Some days you feel like you are living like an Aphex Twin song, where a piano plays wistfully in the background as you whimper under the covers. It's probably raining. It's Monday, which is your Sunday, which means that tomorrow is Tuesday, which is more like your Monday, which is basically just a reason for you to be like Garfield and eat lasagna. You are physically and mentally exhausted from the week previous and so there is only thing to do.
Channel David Chang.
Most people that know me understand my unhealthy obsession with food. The familiar steps of a recipe are as close to religion as I get on a daily basis, and chefs are my deities. When I feel a need to slow down and be methodical, I channel Thomas Keller (and his 454 steps to root vegetable heaven). When I feel toxic and all-consumed, I seek out the vibrant simplicity of Alice Waters. When I need to be coddled, I turn to Molly Stevens (who believes you can braise your way out of any problem), or Laurie Colwin, who will inevitably remind me that the only faith I need on Sunday is a freshly baked pie and a slow cooked stew. However, when I need someone to kick my pathetic self out of Aphex Twin blues, I look to David Chang.
"I felt terrible. I was wracked with stress. So I did the only thing restaurant cooks know how to do: worked harder and harder."

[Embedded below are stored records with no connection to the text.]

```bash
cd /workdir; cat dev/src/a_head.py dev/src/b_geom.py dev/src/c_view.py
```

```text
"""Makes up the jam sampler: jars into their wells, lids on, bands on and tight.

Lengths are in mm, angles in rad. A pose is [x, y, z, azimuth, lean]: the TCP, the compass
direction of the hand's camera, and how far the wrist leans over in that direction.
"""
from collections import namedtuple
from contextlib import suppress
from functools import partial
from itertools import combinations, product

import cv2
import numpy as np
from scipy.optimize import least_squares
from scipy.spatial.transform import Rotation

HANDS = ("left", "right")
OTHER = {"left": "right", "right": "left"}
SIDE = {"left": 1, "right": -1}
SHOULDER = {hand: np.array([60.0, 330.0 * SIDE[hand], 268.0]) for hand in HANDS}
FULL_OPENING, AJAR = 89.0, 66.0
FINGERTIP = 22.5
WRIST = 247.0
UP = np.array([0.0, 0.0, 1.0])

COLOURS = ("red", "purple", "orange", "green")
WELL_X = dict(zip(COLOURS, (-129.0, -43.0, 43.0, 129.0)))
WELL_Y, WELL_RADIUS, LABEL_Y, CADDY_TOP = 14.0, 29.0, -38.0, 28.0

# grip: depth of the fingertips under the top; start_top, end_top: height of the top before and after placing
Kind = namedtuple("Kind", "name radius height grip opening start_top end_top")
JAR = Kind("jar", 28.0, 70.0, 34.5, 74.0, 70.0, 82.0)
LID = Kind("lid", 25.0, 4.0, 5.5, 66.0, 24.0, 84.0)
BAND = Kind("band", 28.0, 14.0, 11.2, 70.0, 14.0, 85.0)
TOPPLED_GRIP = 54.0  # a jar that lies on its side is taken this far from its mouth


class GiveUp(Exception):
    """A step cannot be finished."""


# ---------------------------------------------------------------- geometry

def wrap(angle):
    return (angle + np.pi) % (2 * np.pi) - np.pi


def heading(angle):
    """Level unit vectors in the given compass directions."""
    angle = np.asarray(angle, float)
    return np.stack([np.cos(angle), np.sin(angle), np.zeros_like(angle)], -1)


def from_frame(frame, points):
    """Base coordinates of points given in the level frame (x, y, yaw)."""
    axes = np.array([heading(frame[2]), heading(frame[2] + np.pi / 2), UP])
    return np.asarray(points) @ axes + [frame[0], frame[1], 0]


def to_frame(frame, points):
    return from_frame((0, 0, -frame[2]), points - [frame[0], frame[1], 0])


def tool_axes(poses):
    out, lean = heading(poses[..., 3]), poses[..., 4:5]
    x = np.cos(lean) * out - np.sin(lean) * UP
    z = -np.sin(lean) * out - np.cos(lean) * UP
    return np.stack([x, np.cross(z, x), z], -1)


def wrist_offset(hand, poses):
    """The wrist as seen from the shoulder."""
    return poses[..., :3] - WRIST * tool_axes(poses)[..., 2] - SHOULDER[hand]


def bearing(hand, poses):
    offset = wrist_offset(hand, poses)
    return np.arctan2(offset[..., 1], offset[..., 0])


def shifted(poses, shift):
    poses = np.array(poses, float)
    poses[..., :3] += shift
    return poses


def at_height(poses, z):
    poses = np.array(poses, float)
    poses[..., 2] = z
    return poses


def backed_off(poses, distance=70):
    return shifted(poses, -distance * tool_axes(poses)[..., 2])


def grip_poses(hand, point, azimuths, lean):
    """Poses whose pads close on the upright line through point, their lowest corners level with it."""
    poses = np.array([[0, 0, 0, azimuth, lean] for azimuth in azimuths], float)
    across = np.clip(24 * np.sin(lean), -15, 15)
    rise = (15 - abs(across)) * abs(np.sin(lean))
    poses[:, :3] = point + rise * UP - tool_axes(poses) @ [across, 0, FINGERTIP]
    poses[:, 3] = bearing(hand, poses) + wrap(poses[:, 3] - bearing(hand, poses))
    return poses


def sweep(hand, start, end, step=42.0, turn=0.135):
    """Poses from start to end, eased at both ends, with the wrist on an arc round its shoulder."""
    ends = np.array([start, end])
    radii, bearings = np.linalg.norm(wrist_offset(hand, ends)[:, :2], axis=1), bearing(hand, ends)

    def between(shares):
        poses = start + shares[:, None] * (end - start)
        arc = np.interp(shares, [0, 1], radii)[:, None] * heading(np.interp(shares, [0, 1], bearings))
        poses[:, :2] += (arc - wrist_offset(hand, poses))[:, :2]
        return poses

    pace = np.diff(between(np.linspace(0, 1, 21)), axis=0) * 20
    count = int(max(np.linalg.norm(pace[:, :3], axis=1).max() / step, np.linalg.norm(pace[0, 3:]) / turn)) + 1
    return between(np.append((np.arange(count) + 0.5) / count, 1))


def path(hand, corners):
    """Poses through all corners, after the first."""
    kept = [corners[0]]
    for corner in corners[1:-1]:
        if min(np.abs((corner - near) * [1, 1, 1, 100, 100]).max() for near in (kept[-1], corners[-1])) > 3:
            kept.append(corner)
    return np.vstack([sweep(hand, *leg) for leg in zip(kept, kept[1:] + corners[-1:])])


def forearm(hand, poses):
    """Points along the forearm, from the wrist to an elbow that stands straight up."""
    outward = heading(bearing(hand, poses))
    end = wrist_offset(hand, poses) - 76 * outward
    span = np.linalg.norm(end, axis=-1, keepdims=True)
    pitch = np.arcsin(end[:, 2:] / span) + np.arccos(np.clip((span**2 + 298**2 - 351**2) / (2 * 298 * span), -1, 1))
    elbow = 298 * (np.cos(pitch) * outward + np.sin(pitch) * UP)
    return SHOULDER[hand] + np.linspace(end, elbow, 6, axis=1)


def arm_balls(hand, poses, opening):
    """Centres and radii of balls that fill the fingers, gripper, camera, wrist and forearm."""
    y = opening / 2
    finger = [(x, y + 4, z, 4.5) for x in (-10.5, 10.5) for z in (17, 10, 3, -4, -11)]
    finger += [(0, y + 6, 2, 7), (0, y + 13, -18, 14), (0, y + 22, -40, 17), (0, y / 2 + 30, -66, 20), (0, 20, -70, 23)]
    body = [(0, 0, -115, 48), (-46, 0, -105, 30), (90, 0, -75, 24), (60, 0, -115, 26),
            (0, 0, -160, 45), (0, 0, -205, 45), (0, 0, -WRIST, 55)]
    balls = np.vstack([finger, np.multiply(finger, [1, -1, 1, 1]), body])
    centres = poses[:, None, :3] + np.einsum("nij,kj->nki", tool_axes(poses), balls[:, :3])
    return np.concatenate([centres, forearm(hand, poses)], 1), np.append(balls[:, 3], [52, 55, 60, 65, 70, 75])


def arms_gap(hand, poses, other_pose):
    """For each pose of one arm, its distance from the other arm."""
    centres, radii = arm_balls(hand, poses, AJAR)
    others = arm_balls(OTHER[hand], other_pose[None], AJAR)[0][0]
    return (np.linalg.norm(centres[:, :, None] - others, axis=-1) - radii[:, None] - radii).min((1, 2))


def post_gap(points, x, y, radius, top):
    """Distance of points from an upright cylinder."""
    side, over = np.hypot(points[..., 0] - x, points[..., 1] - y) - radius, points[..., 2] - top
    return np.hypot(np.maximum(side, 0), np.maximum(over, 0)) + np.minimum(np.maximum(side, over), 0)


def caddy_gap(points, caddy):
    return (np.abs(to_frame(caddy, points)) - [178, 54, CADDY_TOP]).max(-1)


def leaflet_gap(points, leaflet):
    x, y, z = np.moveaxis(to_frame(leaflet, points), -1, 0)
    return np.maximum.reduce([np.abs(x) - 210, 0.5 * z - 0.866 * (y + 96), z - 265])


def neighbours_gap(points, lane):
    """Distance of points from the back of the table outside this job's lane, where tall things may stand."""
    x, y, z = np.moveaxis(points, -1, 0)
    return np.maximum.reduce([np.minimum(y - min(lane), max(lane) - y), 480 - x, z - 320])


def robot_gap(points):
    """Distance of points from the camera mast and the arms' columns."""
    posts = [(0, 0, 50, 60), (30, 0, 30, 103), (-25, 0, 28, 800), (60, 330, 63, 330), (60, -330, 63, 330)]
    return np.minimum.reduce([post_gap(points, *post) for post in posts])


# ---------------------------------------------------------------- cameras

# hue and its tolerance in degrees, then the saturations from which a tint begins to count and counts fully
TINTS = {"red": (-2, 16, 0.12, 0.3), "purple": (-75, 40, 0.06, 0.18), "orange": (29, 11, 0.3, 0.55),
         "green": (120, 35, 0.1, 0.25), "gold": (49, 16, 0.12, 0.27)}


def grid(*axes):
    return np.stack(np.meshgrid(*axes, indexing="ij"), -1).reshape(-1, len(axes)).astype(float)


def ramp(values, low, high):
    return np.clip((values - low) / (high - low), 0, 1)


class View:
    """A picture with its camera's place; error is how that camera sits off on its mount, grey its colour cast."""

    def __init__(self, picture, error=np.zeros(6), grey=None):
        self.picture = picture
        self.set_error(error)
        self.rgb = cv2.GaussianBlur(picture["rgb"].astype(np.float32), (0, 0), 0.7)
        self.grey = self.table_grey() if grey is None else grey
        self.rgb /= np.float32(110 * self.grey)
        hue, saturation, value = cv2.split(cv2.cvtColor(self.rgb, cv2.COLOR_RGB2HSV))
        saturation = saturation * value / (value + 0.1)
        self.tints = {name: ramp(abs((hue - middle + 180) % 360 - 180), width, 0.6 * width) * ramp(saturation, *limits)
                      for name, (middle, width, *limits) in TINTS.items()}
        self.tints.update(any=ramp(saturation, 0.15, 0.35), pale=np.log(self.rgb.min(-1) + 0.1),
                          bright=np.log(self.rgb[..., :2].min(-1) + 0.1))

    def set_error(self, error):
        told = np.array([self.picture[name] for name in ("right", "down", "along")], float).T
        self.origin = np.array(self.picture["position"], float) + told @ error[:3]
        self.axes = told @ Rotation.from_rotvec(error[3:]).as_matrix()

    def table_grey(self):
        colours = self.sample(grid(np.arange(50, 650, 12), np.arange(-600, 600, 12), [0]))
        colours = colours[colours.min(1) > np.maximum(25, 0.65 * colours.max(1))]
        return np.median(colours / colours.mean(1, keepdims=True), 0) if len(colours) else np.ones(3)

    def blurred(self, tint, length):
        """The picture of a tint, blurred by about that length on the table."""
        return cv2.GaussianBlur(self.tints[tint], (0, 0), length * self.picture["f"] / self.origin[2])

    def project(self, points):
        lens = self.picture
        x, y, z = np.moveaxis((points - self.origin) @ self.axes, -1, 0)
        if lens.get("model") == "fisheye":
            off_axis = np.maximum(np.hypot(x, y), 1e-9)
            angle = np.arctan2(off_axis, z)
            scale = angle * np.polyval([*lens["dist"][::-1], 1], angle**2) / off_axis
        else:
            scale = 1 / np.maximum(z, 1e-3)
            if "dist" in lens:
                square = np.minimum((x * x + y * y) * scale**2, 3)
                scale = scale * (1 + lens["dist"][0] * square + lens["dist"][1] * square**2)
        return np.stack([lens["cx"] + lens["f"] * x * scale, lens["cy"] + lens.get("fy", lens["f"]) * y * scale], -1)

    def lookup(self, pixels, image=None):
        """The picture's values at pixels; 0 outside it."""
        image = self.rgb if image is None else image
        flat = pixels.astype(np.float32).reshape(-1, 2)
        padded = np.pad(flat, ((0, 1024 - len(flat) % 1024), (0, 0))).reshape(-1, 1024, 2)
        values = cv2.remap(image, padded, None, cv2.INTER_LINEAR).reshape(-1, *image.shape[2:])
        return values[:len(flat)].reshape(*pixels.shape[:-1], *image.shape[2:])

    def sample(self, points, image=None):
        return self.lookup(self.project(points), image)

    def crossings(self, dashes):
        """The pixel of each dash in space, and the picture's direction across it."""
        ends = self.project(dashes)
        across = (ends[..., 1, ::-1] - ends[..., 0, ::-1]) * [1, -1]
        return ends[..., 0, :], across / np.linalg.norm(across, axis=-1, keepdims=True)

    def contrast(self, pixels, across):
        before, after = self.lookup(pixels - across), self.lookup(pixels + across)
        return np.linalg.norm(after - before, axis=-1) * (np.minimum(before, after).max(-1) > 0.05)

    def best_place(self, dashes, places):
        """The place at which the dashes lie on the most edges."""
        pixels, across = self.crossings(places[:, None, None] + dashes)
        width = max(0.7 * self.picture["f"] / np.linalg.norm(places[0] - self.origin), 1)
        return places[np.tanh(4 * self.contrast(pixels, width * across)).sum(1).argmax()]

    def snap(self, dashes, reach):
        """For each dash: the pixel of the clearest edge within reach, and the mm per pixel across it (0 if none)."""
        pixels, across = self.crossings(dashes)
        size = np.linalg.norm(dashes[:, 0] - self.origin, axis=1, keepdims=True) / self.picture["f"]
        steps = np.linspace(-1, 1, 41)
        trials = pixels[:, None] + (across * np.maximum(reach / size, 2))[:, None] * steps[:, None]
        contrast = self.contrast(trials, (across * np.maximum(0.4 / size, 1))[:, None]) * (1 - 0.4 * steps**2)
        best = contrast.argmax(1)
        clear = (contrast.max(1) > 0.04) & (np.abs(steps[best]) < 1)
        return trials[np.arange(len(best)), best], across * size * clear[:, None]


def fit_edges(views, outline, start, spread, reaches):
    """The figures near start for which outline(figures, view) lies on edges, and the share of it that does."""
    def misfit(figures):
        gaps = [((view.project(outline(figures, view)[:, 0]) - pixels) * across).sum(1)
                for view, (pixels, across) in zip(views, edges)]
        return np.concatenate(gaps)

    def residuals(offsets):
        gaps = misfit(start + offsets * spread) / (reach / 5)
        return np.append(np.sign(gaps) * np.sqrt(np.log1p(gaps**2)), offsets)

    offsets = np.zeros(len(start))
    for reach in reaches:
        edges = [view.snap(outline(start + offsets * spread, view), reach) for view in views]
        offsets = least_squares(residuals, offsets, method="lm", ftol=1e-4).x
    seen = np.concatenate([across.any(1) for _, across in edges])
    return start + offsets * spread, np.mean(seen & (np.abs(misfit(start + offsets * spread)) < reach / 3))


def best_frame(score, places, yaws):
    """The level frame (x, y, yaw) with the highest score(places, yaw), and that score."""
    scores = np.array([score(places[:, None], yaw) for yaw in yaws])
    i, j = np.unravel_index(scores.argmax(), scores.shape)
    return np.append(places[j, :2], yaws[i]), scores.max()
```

David Chang has become my life guru. He smokes too much, swears too much, and refuses to give up (I am none of these things, I am a total clean living quitter). He does not pretend to be exceptional, but upholds his food and everyone else's to exceptional standards. And the food? The food is brilliant. The food is at once pickly as it is sweet, spicy as it is comforting, and brash as it is humble. The early years of Momofuku were extraordinarily challenging, and Chang was hemorrhaging money and time. At its worst, he contracted shingles and kept working until he was unable to feel the entire left side of his body. This man is not a clean living quitter.
"And me. I'm burnt out. Fried. At some point 'me' evolved into 'we.' My life stopped being mine and the restaurants' needs replaced any I might have had. I got into the kitchen to get away from sitting at a desk and having to be nice to people, and here I am with a calendar full of events and meetings and food conferences. I opened a noodle bar so I wouldn't have to deal with the expectations of the starred restaurant world and that plan fell flat on its face. (Living up to high expectations sucks).
But for all that, I know this: I am one very lucky bastard."
He is unapologetic and he works hard. But the most important thing? He does nothing on Sundays.